But McDougald points out that in one million years of evolution, no bacteria have developed a resistance to furanones in the natural environment.
She and her colleagues will soon publish data that details the communication system they've discovered in bacteria. And they continue to study the furanones in mice and tissue culture. Preliminary results show that the compounds work against Pseudomonas aeruginosa, the major cause of death in cystic fibrosis patients.
The first products to come from the research will likely be used simply to coat medical supplies and devices. A biotech company, Biosignal, hopes to commercialize the technology and is developing contact lenses -- human trials should begin in a year -- as well as urinary catheters with the furanone attached to the surface to prevent infection.
"This technology will allow us to coat most any surface that is implanted into the body, artificial joints, heart valves etc.,"says McDougald. "These are a huge source of secondary infections due to bacteria attaching to the surfaces and growing."
Another company, Quorex Pharmaceuticals, hopes to get a chunk of the $25 billion antibacterial market by exploiting furanones to develop infection-fighting drugs.
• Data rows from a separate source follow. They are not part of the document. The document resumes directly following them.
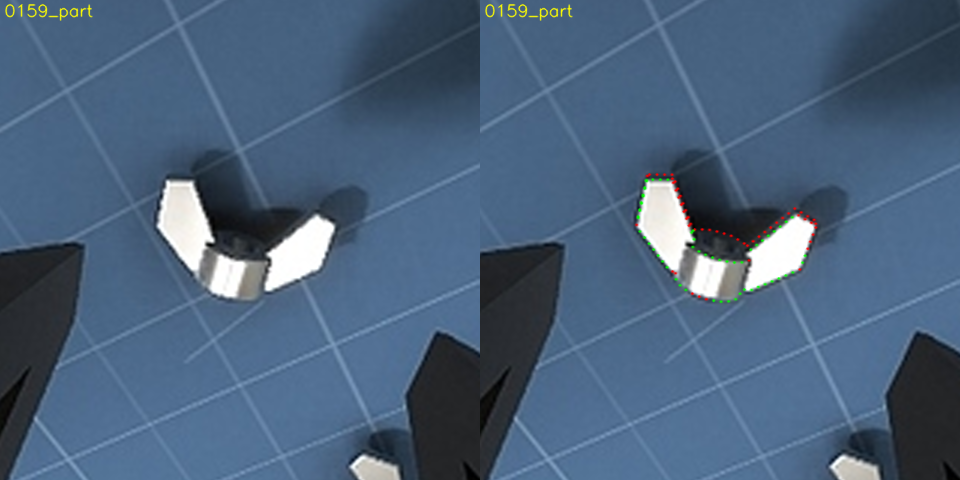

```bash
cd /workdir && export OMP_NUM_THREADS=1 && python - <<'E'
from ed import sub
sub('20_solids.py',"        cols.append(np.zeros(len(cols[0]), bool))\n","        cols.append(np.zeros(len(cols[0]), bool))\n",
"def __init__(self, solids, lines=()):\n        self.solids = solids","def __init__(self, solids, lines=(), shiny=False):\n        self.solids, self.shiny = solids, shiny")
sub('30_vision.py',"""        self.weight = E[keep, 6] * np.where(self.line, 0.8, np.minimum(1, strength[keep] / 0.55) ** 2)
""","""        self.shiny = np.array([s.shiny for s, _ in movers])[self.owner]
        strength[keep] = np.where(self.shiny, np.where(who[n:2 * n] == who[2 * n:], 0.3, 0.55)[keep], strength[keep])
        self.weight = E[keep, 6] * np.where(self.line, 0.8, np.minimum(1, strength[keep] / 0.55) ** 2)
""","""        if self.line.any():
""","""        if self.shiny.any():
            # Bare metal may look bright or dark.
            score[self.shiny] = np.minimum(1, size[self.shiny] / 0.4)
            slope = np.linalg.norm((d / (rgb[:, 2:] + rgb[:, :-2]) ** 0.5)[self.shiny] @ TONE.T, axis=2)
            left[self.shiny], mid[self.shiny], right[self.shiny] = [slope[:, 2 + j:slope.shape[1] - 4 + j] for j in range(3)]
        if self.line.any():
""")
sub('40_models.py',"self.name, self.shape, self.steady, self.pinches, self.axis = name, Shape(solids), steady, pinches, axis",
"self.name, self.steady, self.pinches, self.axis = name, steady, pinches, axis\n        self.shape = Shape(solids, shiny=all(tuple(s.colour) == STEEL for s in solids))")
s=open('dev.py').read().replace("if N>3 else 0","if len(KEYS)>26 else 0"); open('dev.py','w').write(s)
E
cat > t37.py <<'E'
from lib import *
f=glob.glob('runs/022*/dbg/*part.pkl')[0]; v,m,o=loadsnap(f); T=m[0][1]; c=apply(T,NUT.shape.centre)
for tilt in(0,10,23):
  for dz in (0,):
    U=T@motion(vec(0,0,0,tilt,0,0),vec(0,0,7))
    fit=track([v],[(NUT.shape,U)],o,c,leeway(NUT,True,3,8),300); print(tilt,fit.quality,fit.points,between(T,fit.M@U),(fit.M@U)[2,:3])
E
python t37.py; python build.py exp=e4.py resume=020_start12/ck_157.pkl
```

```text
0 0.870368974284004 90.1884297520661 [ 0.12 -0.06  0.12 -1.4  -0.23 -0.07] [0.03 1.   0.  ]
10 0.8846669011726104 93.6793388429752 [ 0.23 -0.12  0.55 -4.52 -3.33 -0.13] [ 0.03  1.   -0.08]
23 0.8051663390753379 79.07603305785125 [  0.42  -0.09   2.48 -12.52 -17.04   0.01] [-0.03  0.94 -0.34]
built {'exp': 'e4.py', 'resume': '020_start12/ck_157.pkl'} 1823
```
Quorex's website says its technology will speed up the drug discovery process, although it normally takes anywhere from five to 10 years to develop a new drug and get it through the regulatory process.
This is just the beginning, though, of what many researchers believe will be the harnessing of naturally-occurring defense mechanisms to fend of disease and infection. Already, other researchers in Eastern Europe and Russia have been using bacteria-eating viruses called phages in treatments.
Phage never caught on in the West, mainly because antibiotics were effective and phage therapy is extremely specific. One phage will eat only one strain of one type of bacteria, and it seems more likely than furanones to fall victim to antibiotic resistance.
Whatever the solution, new drugs will likely come from studies of how organisms fight bacteria in the environment, says Julia Kubanek, an assistant biology professor at Georgia Tech. McDougald and her colleagues discovered the furanone phenomenon when they noticed that a certain red sea algae in the bay escaped the creep of bacteria and barnacles.
"If the UNSW group had not been interested in how seaweeds ward off bacterial colonization, this discovery would not have occurred," says Kubanek. "The insights that come from studying ecological processes are valuable to protection of human health and the environment."